After Kubica led a BMW 1-2 across the line in Canada of that year, he led the drivers’ world championship. Almost from that moment, BMW switched off significant development, preferring instead to devote resources to its 2009 car, the one which – according to the team’s corporate-led plan – was going to win the title (it didn’t). The stated goal for 2008 was just to win its first race. That achieved, BMW switched to the 2009 plan.

It was one of the more bizarre decisions in 21st century F1 history and it was the moment that Krack became disillusioned with the corporate targets overriding the racing realities. He left.

But there must have been someone in corporate BMW who believed in him, maybe someone who saw that in hindsight – as the BMW challenge collapsed completely in 2009 prior to the company withdrawing from the sport and selling the team – that he had been absolutely correct in his assessment.

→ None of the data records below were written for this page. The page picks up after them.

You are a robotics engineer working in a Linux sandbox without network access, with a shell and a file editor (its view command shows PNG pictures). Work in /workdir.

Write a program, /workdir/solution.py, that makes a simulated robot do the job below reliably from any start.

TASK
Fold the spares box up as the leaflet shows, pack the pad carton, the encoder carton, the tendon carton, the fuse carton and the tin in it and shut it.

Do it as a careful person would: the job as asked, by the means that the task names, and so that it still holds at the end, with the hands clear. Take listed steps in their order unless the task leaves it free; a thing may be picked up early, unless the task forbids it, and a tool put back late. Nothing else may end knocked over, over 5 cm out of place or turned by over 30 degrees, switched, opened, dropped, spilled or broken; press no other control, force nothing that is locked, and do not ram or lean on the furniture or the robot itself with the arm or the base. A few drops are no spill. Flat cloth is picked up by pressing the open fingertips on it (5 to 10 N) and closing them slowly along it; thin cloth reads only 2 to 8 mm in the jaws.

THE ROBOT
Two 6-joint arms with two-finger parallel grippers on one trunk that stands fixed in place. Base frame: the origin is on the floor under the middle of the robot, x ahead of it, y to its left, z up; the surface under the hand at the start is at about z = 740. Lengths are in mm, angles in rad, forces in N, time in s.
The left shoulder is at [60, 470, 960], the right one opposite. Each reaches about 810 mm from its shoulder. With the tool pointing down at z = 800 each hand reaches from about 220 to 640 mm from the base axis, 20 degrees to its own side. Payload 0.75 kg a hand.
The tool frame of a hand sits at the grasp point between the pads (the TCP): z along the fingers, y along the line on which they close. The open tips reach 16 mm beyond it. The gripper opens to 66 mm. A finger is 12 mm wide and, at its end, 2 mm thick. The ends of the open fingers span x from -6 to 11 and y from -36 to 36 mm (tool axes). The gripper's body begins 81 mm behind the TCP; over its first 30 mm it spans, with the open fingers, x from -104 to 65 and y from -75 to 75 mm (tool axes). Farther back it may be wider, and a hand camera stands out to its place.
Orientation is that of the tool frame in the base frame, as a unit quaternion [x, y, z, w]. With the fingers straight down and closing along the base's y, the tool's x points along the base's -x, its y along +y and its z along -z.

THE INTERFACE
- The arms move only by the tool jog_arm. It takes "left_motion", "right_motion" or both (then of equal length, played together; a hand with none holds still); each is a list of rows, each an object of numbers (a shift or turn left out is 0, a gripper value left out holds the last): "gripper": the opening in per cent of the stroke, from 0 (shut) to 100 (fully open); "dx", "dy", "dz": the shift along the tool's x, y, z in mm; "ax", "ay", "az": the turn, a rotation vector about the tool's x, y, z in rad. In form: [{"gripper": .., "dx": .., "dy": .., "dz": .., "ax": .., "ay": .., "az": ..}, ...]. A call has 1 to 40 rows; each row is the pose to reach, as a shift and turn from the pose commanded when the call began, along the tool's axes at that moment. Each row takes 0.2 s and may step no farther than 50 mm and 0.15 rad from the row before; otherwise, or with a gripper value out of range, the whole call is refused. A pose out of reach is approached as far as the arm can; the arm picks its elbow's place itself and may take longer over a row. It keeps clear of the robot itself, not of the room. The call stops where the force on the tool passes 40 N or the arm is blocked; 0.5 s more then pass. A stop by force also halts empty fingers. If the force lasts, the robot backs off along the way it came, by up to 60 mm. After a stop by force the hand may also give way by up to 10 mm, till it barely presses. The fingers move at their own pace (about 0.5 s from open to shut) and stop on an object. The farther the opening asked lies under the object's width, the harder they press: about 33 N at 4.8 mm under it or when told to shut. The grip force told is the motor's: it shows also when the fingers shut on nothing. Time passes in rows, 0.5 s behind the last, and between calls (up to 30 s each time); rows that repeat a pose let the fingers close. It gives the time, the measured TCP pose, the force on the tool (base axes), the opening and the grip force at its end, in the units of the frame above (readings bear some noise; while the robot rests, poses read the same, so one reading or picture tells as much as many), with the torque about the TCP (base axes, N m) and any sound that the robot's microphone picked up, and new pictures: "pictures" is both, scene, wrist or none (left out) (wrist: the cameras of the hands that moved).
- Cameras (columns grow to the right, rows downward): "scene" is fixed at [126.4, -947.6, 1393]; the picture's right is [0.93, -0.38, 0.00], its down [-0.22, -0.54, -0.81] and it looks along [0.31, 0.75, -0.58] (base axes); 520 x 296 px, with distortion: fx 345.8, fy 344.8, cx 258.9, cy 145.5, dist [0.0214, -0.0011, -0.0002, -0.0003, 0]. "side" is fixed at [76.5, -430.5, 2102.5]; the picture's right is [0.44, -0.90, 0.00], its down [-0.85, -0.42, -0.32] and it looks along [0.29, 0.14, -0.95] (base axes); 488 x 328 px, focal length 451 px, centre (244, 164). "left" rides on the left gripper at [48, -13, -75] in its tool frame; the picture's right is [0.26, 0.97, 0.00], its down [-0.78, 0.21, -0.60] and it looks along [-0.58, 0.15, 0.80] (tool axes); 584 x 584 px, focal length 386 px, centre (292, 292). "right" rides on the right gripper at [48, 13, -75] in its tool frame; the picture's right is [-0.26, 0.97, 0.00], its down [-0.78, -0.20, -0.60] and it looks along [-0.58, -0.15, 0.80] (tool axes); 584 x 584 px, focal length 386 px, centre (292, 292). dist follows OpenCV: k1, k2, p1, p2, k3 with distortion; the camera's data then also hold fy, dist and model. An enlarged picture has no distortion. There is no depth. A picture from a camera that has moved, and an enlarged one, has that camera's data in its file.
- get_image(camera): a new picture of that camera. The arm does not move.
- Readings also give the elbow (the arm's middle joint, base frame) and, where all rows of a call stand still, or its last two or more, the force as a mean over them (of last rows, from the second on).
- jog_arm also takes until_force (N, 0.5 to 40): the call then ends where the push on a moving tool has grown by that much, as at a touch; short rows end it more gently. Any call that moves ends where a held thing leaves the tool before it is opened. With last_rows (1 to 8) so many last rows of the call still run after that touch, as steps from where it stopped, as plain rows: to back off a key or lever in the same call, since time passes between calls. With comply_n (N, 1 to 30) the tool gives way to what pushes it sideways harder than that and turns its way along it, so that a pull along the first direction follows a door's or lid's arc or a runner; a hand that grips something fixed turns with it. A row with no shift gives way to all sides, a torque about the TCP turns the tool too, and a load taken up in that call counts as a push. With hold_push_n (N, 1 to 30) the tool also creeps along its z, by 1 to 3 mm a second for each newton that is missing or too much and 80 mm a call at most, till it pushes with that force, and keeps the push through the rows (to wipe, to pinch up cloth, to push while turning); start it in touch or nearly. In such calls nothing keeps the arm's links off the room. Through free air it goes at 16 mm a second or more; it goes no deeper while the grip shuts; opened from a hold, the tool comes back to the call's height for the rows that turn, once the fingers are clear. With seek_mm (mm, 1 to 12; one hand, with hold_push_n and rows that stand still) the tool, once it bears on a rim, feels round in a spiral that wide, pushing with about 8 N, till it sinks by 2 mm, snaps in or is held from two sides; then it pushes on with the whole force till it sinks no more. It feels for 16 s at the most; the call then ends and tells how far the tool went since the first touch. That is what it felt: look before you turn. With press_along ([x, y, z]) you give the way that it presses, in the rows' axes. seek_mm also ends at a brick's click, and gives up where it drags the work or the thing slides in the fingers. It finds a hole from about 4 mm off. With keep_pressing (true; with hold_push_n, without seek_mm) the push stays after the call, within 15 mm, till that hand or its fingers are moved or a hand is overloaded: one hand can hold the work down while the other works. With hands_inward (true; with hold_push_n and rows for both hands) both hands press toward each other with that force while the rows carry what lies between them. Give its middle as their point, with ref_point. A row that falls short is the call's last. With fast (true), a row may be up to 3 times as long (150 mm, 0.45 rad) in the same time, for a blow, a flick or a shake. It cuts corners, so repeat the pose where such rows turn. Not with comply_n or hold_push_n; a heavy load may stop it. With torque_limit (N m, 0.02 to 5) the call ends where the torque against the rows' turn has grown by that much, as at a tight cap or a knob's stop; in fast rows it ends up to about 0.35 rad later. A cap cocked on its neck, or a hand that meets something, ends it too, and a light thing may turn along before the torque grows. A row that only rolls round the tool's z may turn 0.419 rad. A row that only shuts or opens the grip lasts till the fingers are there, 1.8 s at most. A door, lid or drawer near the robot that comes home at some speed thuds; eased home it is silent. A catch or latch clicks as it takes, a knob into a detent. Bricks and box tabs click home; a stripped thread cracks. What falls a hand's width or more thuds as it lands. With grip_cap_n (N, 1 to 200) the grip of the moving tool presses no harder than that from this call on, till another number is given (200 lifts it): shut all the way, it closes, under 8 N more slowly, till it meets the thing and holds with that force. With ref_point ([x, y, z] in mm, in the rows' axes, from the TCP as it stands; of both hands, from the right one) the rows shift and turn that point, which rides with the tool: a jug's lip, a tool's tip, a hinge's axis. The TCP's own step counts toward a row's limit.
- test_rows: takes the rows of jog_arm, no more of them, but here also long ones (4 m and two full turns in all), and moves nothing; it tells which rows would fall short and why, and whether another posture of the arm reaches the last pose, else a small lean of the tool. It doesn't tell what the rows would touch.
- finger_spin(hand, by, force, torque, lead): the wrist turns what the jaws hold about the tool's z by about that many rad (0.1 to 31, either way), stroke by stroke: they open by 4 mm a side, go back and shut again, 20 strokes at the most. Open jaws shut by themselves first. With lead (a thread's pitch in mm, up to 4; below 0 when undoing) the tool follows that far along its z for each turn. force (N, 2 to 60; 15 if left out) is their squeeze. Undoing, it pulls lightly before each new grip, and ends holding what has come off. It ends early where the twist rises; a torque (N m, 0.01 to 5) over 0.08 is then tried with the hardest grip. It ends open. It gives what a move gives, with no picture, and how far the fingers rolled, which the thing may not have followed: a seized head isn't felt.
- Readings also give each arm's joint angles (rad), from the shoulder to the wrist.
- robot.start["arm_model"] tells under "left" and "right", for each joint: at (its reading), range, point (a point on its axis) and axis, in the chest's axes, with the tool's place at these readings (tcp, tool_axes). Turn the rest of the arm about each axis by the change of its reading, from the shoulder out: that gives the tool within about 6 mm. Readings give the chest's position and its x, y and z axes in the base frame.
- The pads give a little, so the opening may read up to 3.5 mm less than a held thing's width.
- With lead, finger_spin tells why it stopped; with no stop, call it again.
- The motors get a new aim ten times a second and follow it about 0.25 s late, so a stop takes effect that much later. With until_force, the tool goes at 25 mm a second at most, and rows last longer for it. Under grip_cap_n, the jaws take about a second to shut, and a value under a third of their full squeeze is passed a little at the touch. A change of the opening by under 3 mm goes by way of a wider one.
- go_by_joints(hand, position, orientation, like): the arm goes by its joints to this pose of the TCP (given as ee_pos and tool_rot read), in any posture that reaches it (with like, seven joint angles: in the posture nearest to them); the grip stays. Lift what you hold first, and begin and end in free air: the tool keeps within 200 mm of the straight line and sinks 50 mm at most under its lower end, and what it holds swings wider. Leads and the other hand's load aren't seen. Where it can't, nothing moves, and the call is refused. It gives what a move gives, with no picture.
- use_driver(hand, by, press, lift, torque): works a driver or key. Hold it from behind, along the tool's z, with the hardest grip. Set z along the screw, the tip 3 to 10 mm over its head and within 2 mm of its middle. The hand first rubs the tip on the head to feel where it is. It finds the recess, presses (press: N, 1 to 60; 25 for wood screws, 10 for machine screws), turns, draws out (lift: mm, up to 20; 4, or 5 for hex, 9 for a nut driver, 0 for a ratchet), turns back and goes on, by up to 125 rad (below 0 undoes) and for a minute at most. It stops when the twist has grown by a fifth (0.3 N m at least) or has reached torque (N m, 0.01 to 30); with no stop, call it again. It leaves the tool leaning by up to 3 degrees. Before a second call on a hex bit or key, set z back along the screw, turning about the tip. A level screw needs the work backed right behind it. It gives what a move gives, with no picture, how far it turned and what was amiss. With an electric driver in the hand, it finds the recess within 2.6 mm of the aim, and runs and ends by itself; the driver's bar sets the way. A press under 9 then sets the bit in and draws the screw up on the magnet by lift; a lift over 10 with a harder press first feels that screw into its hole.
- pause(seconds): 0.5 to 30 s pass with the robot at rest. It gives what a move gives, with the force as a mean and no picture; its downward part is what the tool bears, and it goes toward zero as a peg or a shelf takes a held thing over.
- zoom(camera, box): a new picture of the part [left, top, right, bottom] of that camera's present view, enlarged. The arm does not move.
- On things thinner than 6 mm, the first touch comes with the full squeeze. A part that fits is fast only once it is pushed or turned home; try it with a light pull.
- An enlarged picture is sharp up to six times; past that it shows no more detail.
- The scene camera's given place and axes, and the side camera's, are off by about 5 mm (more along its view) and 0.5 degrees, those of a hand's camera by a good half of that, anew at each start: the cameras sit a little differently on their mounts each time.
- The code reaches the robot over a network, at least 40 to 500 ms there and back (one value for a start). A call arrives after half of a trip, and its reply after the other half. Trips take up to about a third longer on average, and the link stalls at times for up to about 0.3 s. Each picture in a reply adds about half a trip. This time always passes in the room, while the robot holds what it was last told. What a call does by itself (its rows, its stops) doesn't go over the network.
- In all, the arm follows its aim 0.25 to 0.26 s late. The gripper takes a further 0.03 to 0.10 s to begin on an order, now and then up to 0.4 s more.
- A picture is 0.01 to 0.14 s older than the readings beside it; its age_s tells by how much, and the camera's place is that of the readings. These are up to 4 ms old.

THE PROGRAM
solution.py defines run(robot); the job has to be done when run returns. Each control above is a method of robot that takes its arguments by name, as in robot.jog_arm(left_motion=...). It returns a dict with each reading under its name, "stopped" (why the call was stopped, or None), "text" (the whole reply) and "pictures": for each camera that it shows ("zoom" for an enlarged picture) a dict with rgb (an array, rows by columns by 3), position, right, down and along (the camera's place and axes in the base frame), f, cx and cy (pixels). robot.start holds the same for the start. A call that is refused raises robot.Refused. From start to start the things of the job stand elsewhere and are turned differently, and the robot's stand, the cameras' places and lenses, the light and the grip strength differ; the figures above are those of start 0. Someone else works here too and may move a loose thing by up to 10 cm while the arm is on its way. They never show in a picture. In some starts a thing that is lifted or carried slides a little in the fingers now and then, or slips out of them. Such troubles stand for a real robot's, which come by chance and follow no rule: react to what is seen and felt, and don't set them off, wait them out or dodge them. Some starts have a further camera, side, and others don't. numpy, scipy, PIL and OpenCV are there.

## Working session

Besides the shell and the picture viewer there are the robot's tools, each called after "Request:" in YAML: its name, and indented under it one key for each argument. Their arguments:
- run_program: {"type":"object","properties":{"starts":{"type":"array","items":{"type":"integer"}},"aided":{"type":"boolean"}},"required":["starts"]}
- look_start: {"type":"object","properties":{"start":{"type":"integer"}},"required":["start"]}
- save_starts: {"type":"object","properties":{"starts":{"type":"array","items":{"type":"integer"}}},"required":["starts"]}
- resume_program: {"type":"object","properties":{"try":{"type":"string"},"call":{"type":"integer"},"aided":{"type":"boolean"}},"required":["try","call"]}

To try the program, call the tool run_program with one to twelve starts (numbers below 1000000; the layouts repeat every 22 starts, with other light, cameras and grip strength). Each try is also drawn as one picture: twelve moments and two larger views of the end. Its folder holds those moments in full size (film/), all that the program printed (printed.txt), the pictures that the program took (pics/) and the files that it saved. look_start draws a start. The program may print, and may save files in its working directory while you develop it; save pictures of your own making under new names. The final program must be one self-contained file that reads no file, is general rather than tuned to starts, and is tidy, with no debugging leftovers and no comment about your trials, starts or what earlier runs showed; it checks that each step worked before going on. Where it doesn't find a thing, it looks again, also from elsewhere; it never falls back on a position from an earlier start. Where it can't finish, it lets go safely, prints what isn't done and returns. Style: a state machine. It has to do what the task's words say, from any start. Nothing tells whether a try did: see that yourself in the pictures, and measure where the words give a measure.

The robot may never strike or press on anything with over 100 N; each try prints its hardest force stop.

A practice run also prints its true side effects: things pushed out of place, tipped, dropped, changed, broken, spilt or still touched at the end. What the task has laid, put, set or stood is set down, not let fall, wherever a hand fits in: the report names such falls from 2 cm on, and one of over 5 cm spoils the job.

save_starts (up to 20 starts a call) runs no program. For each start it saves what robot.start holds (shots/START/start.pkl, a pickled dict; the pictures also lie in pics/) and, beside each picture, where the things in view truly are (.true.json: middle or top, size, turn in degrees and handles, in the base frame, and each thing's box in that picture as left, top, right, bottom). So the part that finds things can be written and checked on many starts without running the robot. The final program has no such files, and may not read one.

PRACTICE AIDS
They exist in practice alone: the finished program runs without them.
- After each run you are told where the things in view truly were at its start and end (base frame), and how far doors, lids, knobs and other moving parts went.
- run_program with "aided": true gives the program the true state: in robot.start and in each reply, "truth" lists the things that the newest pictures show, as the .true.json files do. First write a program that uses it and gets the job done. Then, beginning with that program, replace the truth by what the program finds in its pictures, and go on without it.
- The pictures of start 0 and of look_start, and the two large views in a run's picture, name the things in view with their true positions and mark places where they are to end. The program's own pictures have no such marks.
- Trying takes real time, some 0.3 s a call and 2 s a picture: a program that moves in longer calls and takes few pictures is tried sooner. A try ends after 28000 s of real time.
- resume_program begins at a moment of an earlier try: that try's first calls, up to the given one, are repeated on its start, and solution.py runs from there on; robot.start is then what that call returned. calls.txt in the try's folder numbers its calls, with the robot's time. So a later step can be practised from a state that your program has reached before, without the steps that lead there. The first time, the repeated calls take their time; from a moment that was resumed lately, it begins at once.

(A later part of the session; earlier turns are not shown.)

Because within two years of leaving, Krack was back at BMW, as chief engineer of its DTM programme. Prior to his Aston recruitment, he pinballed between BMW and Porsche in senior roles as suitable programmes emerged. He’s extremely highly thought of in both organisations.

But now that he’s back in F1 he sees very clearly the parallels between when BMW bought Sauber and transformed it into a frontrunning team and what is happening at the formerly-small Force India team since its purchase by Lawrence Stroll and rebranding as Aston Martin.

He is very keen that the same mistakes are not repeated here.


“[The parallels] are blatant,” he says. “When I look at ‘Team Silverstone’ I sense a bit a situation we had at Sauber, a similar situation where at times where we had been clearly over-performing for our size then we had a big partner coming in where suddenly you had possibilities you never had before.

“We have something similar here. That made it quite attractive for me. We have a great bunch of people who know how to use their skills very cleverly, then you are provided with additional possibilities.

“But we are not an OEM [original equipment manufacturer]. We are a lean management structure and can decide very quickly and are very flexible. We have quick decision power…. We also had a five-year plan at BMW and it was handled in a very corporate manner which we must avoid at any cost here.

“We have everything at this stage we need but we need to make the right decisions and [success] doesn’t come by itself.”

The potential strains of growing so quickly are very clear at the team. Stroll Sr expects success after investing so heavily in both team and brand, and this was certainly at least partly where strains in the relationship developed between Stroll and former team principal Otmar Szafnauer, Krack’s predecessor.

The recruitment of Martin Whitmarsh as CEO of the F1 team late last year effectively puts him in between Stroll and Krack, potentially placing him in a Jean Todt/Ferrari-like role in absorbing the pressures of the owners and keeping them away from the race team.

If Whitmarsh can do that, then Krack has a realistic chance of extracting the immense potential of this team, fully financed, already with a super-capable technical core and the addition of high-profile aerodynamic recruits from both Red Bull and Mercedes. It’s a challenge he relishes.

“I bring people together,” he says. “It’s not a five-minute job to get individuals together to give them trust, to enable them. Sometimes you can bring very, very bright individuals but they don’t work well together, sometimes it’s more important to have teamwork than the ultimate individuals.

“It’s a fine balance. Team is everything. There’s a large headcount and we all have to pull on the same side of the rope. A big spirit and right attitude.”

That’s a lot of responsibility in his hands. But they seem very capable hands.